Had First California known Oates "did not want to be part of this" financing, "we would not have included" the Nicolaus Road assessment district in the refunding, said David Fitzgerald, a vice president with First California.
Oates' company "never said, 'We don't want to be part of this,'" Fitzgerald said. He said he believes that Oates was in favor of the refinancing, at least at first, because Oates expected it to net him "as much as $500,000 in savings. Instead, [Oates] ended up with far less than that amount.

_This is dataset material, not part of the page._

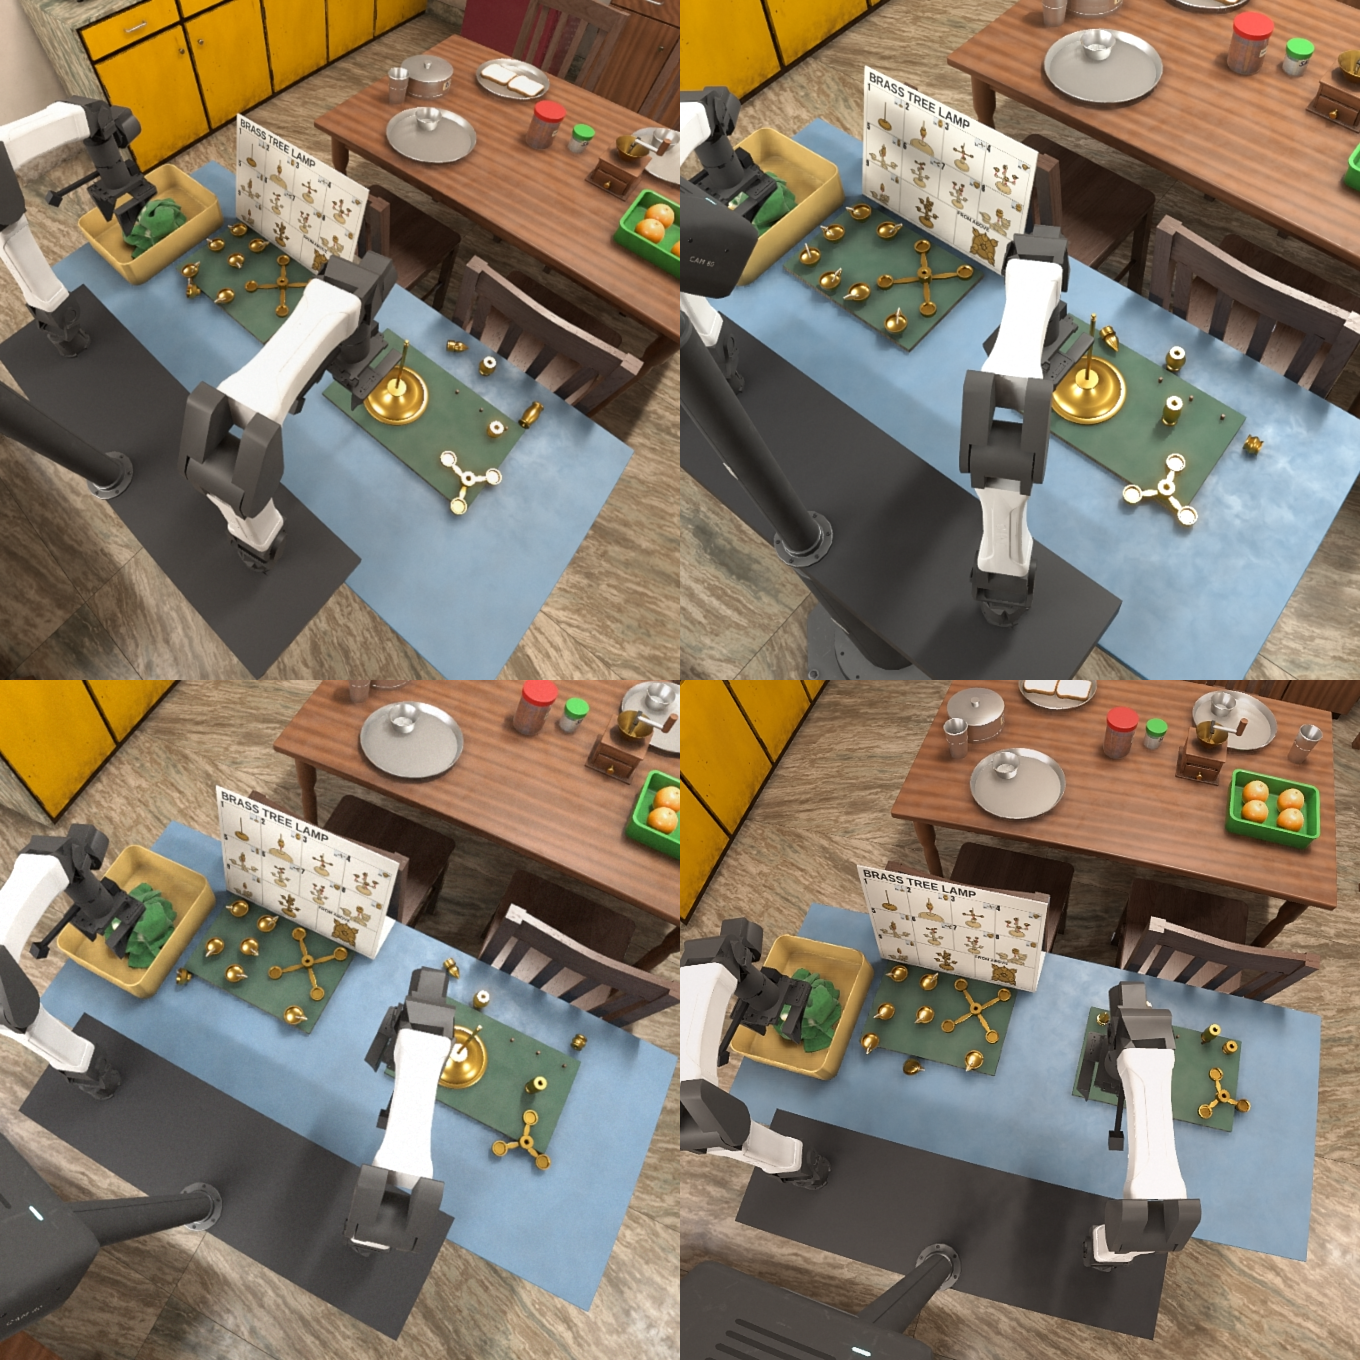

That's where the sour grapes came in."
Overall savings on the transaction were hurt by rising interest rates, Fitzgerald said.
"We had to reprice it a couple of times," Fitzgerald said. "Instead of hitting a home run, we got a double."
While soft market conditions hurt the Lincoln refinancing, Fitzgerald and other municipal market observers said the Marks-Roos refunding structure will be used with increasing frequency in the future.
At the same time, straight assessment refundings will decrease because such straightforward assessment refundings are becoming "more and more difficult to do," said Stephen Casaleggio of the San Francisco bond counsel firm Jones Hall Hill & White.
The justification for refunding assessment bonds remains, Casaleggio said, that "you are trying to take out old bonds that bear high interest rates." But to accomplish that goal, the issuer must create a reserve fund and pay costs of issuance. "So the savings aren't there," he said.
With a Marks-Roos structure, Casaleggio said, "You save huge amounts of money by putting the reserve fund for the assessment deal in the Marks-Roos structure." Without needing to fund a separate reserve fund, "that saves the issuer 5% or 10%."
The pooling technique allowed under the Marks-Roos act allows refinancings "that otherwise wouldn't do very well on their own," Casaleggio said.
And savings on the refinancing can be used by the city in any way its officials want, observers said.
"We don't say what they should do with their cost savings," Fitzgerald said, adding that he does not know "if it is a good idea or a bad idea" for city officials to pass along only nominal savings to property owners in the Nicolaus Road assessment district.
But speaking generally, Fitzgerald said, "Cities are trying to make money any which way they can."
The deal paid First California $417,500 in compensation, a 2.5% underwriter's spread, according to the official statement.
First California officials "are selling a lot of unrated paper, and there also is underwriting risk," said John Myers of Orrick, Herrington & Sutcliffe, the issue's bond counsel. First California "may have earned every penny of that," Myers said.